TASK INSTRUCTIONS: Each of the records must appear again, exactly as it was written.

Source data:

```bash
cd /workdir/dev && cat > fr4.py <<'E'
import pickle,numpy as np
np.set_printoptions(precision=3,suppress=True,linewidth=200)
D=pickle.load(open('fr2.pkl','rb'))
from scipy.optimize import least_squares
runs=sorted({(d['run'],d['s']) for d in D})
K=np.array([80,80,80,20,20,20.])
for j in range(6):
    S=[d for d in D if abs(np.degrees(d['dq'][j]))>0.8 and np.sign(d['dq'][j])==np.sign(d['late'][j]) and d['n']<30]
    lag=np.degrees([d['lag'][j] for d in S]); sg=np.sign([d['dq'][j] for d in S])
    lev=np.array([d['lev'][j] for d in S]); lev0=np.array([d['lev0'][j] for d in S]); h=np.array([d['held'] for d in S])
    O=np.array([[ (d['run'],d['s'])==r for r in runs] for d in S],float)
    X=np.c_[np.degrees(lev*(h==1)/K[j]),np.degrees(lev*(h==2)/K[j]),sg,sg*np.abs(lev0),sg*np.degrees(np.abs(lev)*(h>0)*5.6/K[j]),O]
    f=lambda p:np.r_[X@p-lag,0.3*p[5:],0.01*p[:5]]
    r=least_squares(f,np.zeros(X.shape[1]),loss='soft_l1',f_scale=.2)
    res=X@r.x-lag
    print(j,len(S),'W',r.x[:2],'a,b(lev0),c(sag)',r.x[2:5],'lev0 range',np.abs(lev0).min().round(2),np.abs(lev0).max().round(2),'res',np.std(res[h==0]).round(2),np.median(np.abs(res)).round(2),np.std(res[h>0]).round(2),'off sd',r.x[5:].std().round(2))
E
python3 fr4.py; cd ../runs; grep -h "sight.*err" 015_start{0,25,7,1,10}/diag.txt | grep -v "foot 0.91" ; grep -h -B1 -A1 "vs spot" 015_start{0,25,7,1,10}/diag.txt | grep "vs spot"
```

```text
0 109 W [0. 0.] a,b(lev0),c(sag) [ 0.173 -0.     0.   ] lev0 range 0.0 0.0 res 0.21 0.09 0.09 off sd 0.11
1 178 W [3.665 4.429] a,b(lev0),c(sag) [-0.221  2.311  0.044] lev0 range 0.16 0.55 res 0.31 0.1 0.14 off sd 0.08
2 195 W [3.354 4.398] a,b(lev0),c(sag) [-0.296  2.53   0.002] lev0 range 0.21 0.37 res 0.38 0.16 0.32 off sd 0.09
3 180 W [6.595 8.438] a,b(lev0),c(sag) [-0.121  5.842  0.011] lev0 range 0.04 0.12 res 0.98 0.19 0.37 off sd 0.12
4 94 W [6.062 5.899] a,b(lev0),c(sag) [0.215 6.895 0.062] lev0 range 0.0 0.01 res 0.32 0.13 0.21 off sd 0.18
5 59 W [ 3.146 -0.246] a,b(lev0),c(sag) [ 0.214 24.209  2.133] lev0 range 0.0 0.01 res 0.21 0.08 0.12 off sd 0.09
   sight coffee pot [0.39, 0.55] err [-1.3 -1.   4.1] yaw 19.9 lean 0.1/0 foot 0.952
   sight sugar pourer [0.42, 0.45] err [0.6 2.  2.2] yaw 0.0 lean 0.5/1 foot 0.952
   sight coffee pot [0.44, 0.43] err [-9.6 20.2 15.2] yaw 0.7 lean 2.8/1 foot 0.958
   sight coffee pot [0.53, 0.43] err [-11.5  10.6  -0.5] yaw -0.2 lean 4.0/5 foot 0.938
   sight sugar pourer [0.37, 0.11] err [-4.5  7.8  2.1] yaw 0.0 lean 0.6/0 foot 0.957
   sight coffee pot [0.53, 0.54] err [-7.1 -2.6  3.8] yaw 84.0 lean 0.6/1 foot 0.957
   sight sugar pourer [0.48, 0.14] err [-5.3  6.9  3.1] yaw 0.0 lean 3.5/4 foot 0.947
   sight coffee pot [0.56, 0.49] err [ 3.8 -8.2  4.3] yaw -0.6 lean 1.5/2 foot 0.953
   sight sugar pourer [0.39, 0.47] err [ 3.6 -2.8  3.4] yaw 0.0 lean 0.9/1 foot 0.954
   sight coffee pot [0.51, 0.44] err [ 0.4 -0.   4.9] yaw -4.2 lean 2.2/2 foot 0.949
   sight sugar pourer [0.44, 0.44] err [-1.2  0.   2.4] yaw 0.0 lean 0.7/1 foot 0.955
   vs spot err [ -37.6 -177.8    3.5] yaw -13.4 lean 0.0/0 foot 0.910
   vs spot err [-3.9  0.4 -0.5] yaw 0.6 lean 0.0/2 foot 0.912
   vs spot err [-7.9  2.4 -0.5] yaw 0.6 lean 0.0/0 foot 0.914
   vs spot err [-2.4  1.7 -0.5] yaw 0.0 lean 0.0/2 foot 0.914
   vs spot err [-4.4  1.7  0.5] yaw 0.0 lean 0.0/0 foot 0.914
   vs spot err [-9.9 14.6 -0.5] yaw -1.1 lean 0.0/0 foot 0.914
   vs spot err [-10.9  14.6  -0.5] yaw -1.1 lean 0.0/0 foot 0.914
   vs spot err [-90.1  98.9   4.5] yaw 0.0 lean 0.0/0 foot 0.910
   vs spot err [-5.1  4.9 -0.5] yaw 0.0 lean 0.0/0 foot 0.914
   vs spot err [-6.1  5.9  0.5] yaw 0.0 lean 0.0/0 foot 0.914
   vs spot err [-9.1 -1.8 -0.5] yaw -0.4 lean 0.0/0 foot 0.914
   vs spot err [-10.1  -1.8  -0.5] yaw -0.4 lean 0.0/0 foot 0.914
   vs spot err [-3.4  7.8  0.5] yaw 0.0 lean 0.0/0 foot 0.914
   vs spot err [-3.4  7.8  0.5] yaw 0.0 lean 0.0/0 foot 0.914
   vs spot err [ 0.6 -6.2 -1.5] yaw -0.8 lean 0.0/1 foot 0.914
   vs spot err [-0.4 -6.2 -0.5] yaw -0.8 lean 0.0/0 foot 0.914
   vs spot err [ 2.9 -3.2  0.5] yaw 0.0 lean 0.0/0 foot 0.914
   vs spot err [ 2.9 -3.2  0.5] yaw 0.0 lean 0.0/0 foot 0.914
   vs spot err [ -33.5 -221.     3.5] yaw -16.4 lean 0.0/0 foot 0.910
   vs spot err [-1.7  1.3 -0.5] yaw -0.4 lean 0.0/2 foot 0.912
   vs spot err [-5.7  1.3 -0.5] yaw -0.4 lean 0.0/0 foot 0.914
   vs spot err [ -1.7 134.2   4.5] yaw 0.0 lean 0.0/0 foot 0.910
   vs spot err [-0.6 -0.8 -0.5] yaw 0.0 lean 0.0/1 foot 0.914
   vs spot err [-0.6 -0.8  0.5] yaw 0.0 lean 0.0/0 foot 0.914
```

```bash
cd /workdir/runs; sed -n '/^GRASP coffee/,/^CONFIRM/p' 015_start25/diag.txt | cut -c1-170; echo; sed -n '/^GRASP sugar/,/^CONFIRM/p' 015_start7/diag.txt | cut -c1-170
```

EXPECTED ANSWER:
```bash
cd /workdir/dev && cat > fr4.py <<'E'
import pickle,numpy as np
np.set_printoptions(precision=3,suppress=True,linewidth=200)
D=pickle.load(open('fr2.pkl','rb'))
from scipy.optimize import least_squares
runs=sorted({(d['run'],d['s']) for d in D})
K=np.array([80,80,80,20,20,20.])
for j in range(6):
    S=[d for d in D if abs(np.degrees(d['dq'][j]))>0.8 and np.sign(d['dq'][j])==np.sign(d['late'][j]) and d['n']<30]
    lag=np.degrees([d['lag'][j] for d in S]); sg=np.sign([d['dq'][j] for d in S])
    lev=np.array([d['lev'][j] for d in S]); lev0=np.array([d['lev0'][j] for d in S]); h=np.array([d['held'] for d in S])
    O=np.array([[ (d['run'],d['s'])==r for r in runs] for d in S],float)
    X=np.c_[np.degrees(lev*(h==1)/K[j]),np.degrees(lev*(h==2)/K[j]),sg,sg*np.abs(lev0),sg*np.degrees(np.abs(lev)*(h>0)*5.6/K[j]),O]
    f=lambda p:np.r_[X@p-lag,0.3*p[5:],0.01*p[:5]]
    r=least_squares(f,np.zeros(X.shape[1]),loss='soft_l1',f_scale=.2)
    res=X@r.x-lag
    print(j,len(S),'W',r.x[:2],'a,b(lev0),c(sag)',r.x[2:5],'lev0 range',np.abs(lev0).min().round(2),np.abs(lev0).max().round(2),'res',np.std(res[h==0]).round(2),np.median(np.abs(res)).round(2),np.std(res[h>0]).round(2),'off sd',r.x[5:].std().round(2))
E
python3 fr4.py; cd ../runs; grep -h "sight.*err" 015_start{0,25,7,1,10}/diag.txt | grep -v "foot 0.91" ; grep -h -B1 -A1 "vs spot" 015_start{0,25,7,1,10}/diag.txt | grep "vs spot"
```

```text
0 109 W [0. 0.] a,b(lev0),c(sag) [ 0.173 -0.     0.   ] lev0 range 0.0 0.0 res 0.21 0.09 0.09 off sd 0.11
1 178 W [3.665 4.429] a,b(lev0),c(sag) [-0.221  2.311  0.044] lev0 range 0.16 0.55 res 0.31 0.1 0.14 off sd 0.08
2 195 W [3.354 4.398] a,b(lev0),c(sag) [-0.296  2.53   0.002] lev0 range 0.21 0.37 res 0.38 0.16 0.32 off sd 0.09
3 180 W [6.595 8.438] a,b(lev0),c(sag) [-0.121  5.842  0.011] lev0 range 0.04 0.12 res 0.98 0.19 0.37 off sd 0.12
4 94 W [6.062 5.899] a,b(lev0),c(sag) [0.215 6.895 0.062] lev0 range 0.0 0.01 res 0.32 0.13 0.21 off sd 0.18
5 59 W [ 3.146 -0.246] a,b(lev0),c(sag) [ 0.214 24.209  2.133] lev0 range 0.0 0.01 res 0.21 0.08 0.12 off sd 0.09
   sight coffee pot [0.39, 0.55] err [-1.3 -1.   4.1] yaw 19.9 lean 0.1/0 foot 0.952
   sight sugar pourer [0.42, 0.45] err [0.6 2.  2.2] yaw 0.0 lean 0.5/1 foot 0.952
   sight coffee pot [0.44, 0.43] err [-9.6 20.2 15.2] yaw 0.7 lean 2.8/1 foot 0.958
   sight coffee pot [0.53, 0.43] err [-11.5  10.6  -0.5] yaw -0.2 lean 4.0/5 foot 0.938
   sight sugar pourer [0.37, 0.11] err [-4.5  7.8  2.1] yaw 0.0 lean 0.6/0 foot 0.957
   sight coffee pot [0.53, 0.54] err [-7.1 -2.6  3.8] yaw 84.0 lean 0.6/1 foot 0.957
   sight sugar pourer [0.48, 0.14] err [-5.3  6.9  3.1] yaw 0.0 lean 3.5/4 foot 0.947
   sight coffee pot [0.56, 0.49] err [ 3.8 -8.2  4.3] yaw -0.6 lean 1.5/2 foot 0.953
   sight sugar pourer [0.39, 0.47] err [ 3.6 -2.8  3.4] yaw 0.0 lean 0.9/1 foot 0.954
   sight coffee pot [0.51, 0.44] err [ 0.4 -0.   4.9] yaw -4.2 lean 2.2/2 foot 0.949
   sight sugar pourer [0.44, 0.44] err [-1.2  0.   2.4] yaw 0.0 lean 0.7/1 foot 0.955
   vs spot err [ -37.6 -177.8    3.5] yaw -13.4 lean 0.0/0 foot 0.910
   vs spot err [-3.9  0.4 -0.5] yaw 0.6 lean 0.0/2 foot 0.912
   vs spot err [-7.9  2.4 -0.5] yaw 0.6 lean 0.0/0 foot 0.914
   vs spot err [-2.4  1.7 -0.5] yaw 0.0 lean 0.0/2 foot 0.914
   vs spot err [-4.4  1.7  0.5] yaw 0.0 lean 0.0/0 foot 0.914
   vs spot err [-9.9 14.6 -0.5] yaw -1.1 lean 0.0/0 foot 0.914
   vs spot err [-10.9  14.6  -0.5] yaw -1.1 lean 0.0/0 foot 0.914
   vs spot err [-90.1  98.9   4.5] yaw 0.0 lean 0.0/0 foot 0.910
   vs spot err [-5.1  4.9 -0.5] yaw 0.0 lean 0.0/0 foot 0.914
   vs spot err [-6.1  5.9  0.5] yaw 0.0 lean 0.0/0 foot 0.914
   vs spot err [-9.1 -1.8 -0.5] yaw -0.4 lean 0.0/0 foot 0.914
   vs spot err [-10.1  -1.8  -0.5] yaw -0.4 lean 0.0/0 foot 0.914
   vs spot err [-3.4  7.8  0.5] yaw 0.0 lean 0.0/0 foot 0.914
   vs spot err [-3.4  7.8  0.5] yaw 0.0 lean 0.0/0 foot 0.914
   vs spot err [ 0.6 -6.2 -1.5] yaw -0.8 lean 0.0/1 foot 0.914
   vs spot err [-0.4 -6.2 -0.5] yaw -0.8 lean 0.0/0 foot 0.914
   vs spot err [ 2.9 -3.2  0.5] yaw 0.0 lean 0.0/0 foot 0.914
   vs spot err [ 2.9 -3.2  0.5] yaw 0.0 lean 0.0/0 foot 0.914
   vs spot err [ -33.5 -221.     3.5] yaw -16.4 lean 0.0/0 foot 0.910
   vs spot err [-1.7  1.3 -0.5] yaw -0.4 lean 0.0/2 foot 0.912
   vs spot err [-5.7  1.3 -0.5] yaw -0.4 lean 0.0/0 foot 0.914
   vs spot err [ -1.7 134.2   4.5] yaw 0.0 lean 0.0/0 foot 0.910
   vs spot err [-0.6 -0.8 -0.5] yaw 0.0 lean 0.0/1 foot 0.914
   vs spot err [-0.6 -0.8  0.5] yaw 0.0 lean 0.0/0 foot 0.914
```

```bash
cd /workdir/runs; sed -n '/^GRASP coffee/,/^CONFIRM/p' 015_start25/diag.txt | cut -c1-170; echo; sed -n '/^GRASP sugar/,/^CONFIRM/p' 015_start7/diag.txt | cut -c1-170
```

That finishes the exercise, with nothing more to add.